The Hacker Crackdown: Law and Disorder on the Electronic Frontier
- First edition
- Author: Bruce Sterling
- Cover artist: Kirschner Caroff
- Language: English
- Genre: Electronic Crime
- Publisher: Bantam Books
- Publication date: November 1, 1992
- Publication place: United States
- Media type: Print
- Pages: 336
- ISBN: 0-553-56370-X
- OCLC: 30469826

= The Hacker Crackdown =

Book by Bruce Sterling

The Hacker Crackdown: Law and Disorder on the Electronic Frontier is a work of nonfiction by Bruce Sterling first published in 1992.

The book discusses watershed events in the hacker subculture in the early 1990s. The most notable topic covered is Operation Sundevil and the events surrounding the 1987–1990 war on the Legion of Doom network: the raid on Steve Jackson Games, the trial of "Knight Lightning" (one of the original journalists of Phrack), and the subsequent formation of the Electronic Frontier Foundation.
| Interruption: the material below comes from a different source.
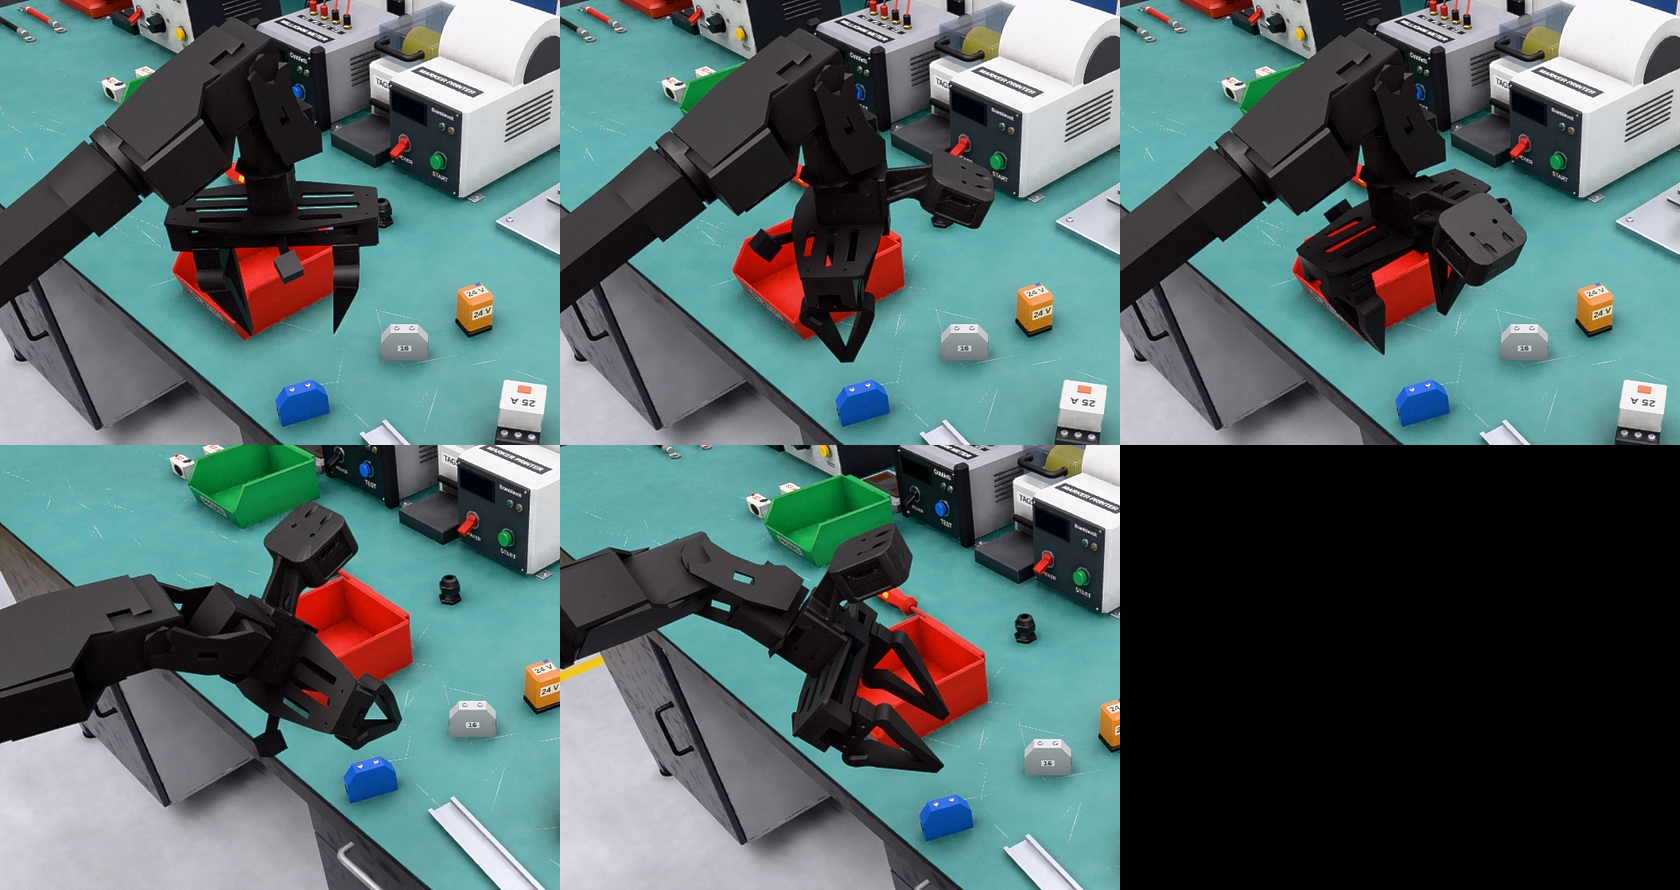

The book also profiles the likes of "Emmanuel Goldstein" (publisher of 2600: The Hacker Quarterly), the former assistant attorney general of Arizona Gail Thackeray, FLETC instructor Carlton Fitzpatrick, Mitch Kapor, and John Perry Barlow.

In 1994, Sterling released the book for the Internet with a new afterword.

==Critical reception==
Cory Doctorow, who voiced an unabridged podcast of the book, said it "inspired me politically, artistically and socially".